Most often written sources refer to units for measuring grain: in the New Kingdom (about 1550-1069 BC) there are capacity measures for other materials such as honey, resin and gold-dust.

Three main measures are ‘jar’ (Egyptian hnw, in Egyptology cited as hin), ‘barrel’ (HqAt vocalised in Egyptology as heqat) and ‘sack’ (XAr vocalised in Egyptology as khar).

Old and Middle Kingdom (about 2025-1700 BC): 1 khar = 10 heqat, 1 heqat = 10 hin

Jars inscribed with hin-measurements indicate that 1 hin corresponds to 0.48 litres (earlier calculations gave about 0.503 litres)

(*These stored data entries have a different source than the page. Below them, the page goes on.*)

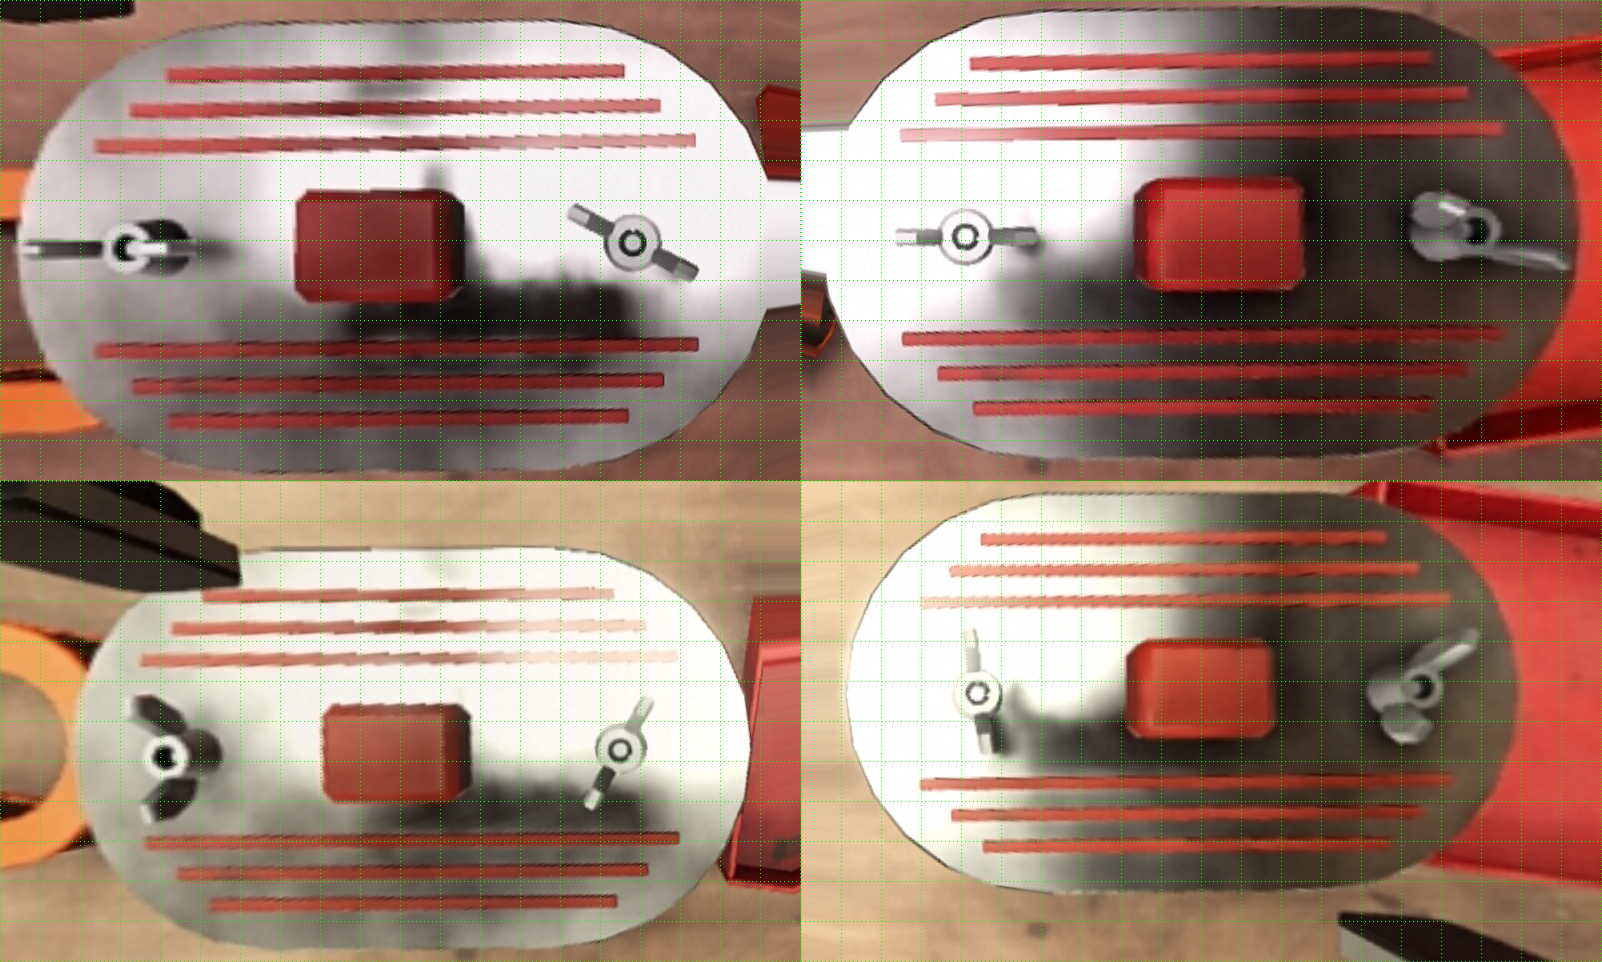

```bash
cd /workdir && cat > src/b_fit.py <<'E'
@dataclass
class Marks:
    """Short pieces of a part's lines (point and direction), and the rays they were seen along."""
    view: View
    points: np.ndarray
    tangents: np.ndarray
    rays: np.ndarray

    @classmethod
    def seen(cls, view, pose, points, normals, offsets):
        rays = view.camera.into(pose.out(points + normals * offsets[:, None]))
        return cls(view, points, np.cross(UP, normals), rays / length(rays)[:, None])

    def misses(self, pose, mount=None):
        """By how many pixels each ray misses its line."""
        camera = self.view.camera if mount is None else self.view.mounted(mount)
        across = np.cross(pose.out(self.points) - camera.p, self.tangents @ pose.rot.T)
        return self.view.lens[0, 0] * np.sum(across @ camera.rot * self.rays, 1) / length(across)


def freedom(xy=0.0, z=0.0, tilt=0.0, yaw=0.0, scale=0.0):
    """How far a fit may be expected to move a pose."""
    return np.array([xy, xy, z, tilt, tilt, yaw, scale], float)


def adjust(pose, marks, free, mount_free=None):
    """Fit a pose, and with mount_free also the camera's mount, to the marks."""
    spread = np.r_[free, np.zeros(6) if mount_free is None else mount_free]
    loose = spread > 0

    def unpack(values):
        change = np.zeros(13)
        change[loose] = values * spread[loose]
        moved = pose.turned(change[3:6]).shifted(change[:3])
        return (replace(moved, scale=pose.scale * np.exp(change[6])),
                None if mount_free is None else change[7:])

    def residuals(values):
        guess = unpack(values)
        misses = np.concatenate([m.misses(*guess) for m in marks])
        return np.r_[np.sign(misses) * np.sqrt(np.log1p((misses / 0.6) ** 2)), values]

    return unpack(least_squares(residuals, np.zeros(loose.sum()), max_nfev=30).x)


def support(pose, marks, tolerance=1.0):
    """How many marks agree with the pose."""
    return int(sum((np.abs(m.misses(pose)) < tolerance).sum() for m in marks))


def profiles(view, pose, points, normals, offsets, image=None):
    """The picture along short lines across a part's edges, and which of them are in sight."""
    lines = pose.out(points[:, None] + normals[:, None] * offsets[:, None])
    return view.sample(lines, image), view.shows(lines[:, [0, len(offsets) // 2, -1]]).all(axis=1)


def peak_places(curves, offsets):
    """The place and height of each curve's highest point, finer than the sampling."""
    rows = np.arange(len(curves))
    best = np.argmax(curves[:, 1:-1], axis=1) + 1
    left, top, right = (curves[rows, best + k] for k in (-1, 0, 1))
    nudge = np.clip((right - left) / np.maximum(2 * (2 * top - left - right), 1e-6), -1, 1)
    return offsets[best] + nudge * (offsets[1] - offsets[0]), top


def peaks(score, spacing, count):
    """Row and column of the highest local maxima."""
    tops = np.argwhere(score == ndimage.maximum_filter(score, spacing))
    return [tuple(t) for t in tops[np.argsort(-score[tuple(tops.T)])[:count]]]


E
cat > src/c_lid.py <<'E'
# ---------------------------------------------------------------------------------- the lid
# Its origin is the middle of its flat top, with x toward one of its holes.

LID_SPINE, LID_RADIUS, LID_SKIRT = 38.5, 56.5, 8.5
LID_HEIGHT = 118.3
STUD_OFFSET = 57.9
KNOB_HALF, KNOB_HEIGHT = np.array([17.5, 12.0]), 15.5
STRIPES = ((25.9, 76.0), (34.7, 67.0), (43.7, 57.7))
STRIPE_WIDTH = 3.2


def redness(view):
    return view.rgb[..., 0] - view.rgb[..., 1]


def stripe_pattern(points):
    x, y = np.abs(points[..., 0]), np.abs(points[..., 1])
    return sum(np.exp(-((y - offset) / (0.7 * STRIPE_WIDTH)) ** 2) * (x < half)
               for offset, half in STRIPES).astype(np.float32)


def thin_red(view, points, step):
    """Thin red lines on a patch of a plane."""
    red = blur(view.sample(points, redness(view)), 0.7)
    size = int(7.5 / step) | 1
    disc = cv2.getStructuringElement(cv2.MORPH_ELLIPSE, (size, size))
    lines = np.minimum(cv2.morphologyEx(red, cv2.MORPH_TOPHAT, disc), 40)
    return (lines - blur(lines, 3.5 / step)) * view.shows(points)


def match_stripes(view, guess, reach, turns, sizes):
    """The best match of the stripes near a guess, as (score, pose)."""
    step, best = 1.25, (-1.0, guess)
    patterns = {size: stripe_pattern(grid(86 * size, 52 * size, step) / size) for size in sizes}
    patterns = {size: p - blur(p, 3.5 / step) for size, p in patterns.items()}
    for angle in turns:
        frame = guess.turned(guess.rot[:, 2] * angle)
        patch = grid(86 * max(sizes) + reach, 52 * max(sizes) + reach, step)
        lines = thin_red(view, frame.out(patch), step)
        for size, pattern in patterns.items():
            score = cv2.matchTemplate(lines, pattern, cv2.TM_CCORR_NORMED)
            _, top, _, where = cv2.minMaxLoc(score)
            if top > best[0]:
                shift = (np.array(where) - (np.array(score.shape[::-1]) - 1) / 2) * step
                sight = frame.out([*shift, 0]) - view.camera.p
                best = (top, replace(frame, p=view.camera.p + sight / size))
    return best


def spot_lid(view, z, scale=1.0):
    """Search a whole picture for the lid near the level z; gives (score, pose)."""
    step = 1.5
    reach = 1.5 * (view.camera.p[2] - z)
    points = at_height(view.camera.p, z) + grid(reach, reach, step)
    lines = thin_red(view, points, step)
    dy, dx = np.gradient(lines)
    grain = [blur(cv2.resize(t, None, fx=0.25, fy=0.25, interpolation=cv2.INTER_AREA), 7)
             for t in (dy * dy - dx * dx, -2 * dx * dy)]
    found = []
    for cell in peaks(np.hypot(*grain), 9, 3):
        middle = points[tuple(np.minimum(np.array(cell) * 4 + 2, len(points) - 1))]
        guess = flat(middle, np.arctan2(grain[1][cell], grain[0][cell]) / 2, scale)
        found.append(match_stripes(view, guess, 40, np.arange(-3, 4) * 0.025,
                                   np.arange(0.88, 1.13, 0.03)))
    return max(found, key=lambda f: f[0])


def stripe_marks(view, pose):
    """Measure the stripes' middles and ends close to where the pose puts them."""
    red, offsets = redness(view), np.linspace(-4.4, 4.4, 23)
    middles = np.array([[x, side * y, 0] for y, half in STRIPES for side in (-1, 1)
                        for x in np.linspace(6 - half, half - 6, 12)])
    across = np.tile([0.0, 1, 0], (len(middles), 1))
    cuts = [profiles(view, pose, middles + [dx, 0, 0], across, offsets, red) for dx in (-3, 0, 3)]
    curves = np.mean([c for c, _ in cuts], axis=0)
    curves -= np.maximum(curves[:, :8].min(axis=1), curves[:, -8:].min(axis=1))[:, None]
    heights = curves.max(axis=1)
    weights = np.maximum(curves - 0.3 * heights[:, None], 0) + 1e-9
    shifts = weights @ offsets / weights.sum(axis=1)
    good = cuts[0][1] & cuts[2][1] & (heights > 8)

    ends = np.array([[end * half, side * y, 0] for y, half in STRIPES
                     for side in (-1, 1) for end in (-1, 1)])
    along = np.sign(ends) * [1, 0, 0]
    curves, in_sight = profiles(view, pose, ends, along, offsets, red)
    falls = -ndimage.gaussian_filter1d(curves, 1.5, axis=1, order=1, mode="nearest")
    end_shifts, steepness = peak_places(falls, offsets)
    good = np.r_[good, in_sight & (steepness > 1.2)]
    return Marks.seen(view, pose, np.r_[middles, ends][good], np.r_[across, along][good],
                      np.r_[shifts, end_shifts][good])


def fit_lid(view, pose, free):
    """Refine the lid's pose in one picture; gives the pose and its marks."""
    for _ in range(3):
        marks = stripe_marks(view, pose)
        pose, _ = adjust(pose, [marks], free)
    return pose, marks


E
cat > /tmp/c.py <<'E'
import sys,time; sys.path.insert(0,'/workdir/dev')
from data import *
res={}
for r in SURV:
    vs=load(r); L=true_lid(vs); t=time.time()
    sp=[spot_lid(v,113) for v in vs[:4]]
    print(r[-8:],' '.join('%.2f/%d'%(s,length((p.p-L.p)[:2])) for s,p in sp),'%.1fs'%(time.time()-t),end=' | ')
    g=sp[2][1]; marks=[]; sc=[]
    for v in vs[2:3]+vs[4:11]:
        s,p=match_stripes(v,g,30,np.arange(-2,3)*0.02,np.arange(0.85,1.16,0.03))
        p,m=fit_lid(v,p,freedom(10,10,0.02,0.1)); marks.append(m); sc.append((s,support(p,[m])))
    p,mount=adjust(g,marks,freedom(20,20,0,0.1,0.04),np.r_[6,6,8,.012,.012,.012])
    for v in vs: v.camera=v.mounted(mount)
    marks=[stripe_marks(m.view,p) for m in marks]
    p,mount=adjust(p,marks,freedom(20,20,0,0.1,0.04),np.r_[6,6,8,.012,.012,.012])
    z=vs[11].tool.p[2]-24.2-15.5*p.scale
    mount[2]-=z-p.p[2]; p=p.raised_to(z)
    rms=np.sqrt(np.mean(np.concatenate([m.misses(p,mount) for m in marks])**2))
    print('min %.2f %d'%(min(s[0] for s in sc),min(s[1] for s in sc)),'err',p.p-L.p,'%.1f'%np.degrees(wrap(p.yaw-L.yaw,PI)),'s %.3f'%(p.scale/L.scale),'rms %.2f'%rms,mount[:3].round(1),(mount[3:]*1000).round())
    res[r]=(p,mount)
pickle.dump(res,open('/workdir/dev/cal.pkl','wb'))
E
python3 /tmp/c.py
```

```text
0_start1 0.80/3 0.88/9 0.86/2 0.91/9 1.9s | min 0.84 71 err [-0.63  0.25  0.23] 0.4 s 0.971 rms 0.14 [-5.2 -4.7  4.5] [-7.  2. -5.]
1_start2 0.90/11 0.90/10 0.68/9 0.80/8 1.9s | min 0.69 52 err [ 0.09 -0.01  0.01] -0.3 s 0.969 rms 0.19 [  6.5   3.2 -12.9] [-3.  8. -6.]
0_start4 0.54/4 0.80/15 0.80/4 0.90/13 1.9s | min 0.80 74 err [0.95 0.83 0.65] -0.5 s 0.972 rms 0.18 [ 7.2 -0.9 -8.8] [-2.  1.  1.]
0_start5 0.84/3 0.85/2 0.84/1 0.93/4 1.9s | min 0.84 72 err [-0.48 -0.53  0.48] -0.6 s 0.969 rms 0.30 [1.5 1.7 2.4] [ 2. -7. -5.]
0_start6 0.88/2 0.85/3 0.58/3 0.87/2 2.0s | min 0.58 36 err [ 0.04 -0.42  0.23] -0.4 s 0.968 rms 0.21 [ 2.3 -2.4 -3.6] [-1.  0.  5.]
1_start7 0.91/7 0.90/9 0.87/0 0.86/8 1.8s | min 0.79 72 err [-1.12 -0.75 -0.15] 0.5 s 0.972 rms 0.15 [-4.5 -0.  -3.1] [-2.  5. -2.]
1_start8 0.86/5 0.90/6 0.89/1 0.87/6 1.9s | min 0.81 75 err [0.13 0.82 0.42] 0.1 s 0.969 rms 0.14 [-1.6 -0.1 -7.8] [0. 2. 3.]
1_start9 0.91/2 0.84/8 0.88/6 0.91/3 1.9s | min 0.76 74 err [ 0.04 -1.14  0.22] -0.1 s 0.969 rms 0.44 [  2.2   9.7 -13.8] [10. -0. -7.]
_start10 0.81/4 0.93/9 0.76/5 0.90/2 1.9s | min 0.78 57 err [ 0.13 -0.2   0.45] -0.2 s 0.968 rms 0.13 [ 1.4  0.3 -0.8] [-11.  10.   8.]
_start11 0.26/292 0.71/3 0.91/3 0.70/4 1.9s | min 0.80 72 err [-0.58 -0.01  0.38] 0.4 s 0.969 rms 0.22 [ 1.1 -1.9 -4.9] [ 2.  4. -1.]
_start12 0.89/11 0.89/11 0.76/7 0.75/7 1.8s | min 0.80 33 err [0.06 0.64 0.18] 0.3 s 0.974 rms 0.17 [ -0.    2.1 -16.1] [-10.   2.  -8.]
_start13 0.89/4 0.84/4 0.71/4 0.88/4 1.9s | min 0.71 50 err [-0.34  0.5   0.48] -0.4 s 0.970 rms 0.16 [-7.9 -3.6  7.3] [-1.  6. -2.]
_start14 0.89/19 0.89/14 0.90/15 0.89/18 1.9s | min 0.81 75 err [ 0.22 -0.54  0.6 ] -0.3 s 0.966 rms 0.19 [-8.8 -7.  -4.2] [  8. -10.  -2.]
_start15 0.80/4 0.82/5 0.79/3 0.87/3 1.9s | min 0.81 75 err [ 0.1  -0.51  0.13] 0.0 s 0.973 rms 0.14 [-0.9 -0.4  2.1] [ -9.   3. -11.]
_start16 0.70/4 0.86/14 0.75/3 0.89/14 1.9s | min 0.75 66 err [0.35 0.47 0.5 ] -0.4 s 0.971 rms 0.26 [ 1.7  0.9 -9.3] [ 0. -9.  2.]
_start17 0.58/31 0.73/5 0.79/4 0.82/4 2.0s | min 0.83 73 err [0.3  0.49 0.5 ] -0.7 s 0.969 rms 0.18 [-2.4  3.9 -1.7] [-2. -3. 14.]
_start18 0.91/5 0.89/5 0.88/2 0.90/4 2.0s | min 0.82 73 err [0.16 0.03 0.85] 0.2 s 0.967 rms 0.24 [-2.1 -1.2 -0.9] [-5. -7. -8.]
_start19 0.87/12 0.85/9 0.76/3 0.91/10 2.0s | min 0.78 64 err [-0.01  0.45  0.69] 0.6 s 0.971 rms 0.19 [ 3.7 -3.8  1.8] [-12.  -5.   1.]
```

Therefore 1 heqat would be about 4.8 litres, and 1 khar about 48 litres.

Middle Kingdom accounts refer to single and double heqat measures. Early New Kingdom (about 1550-1400 BC) sources indicate a mixed system of single, double and quadruple heqat

Late New Kingdom sources indicate that official usage preferred the quadruple heqat, named ipt (in Egyptology cited as oipe), and four of these (sixteen single heqat) now corresponded to one khar (‘sack’)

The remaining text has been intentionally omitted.